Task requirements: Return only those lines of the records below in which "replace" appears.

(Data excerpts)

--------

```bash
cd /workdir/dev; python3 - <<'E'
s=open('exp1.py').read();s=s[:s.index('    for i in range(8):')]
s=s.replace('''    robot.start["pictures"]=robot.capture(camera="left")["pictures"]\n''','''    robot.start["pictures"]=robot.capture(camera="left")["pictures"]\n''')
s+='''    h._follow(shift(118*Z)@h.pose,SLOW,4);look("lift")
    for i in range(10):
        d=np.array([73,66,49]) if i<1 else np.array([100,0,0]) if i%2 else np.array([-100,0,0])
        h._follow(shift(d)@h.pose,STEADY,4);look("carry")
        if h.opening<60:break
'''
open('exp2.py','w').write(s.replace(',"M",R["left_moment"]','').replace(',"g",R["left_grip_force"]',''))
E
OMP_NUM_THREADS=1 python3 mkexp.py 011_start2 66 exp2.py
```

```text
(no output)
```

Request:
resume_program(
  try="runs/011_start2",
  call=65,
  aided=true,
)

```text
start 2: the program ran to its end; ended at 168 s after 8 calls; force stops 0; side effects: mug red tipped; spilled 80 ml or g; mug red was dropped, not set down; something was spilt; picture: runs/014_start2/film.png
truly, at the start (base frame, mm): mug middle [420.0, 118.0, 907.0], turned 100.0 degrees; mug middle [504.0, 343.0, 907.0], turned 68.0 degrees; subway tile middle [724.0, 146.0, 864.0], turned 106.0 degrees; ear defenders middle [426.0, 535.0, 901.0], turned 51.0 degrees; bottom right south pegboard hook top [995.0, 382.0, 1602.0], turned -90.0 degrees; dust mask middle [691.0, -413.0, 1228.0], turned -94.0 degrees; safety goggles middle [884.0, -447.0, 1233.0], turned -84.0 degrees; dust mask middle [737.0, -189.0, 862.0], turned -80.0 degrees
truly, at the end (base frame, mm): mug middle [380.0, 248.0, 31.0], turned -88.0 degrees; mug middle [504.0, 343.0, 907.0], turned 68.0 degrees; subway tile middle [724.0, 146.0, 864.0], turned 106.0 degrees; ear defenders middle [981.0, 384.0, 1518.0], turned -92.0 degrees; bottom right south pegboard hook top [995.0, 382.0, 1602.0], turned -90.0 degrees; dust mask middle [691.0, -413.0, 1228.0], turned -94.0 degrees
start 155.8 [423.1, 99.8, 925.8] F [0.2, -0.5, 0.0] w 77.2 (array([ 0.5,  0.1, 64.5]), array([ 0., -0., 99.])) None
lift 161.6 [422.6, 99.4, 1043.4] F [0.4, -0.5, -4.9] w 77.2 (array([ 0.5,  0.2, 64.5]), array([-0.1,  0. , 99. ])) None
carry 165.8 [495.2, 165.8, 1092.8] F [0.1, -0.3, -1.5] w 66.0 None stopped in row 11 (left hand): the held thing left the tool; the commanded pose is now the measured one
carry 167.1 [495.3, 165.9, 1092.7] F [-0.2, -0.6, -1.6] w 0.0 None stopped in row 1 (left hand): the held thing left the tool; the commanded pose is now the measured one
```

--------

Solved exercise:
s=s.replace('''    robot.start["pictures"]=robot.capture(camera="left")["pictures"]\n''','''    robot.start["pictures"]=robot.capture(camera="left")["pictures"]\n''')
open('exp2.py','w').write(s.replace(',"M",R["left_moment"]','').replace(',"g",R["left_grip_force"]',''))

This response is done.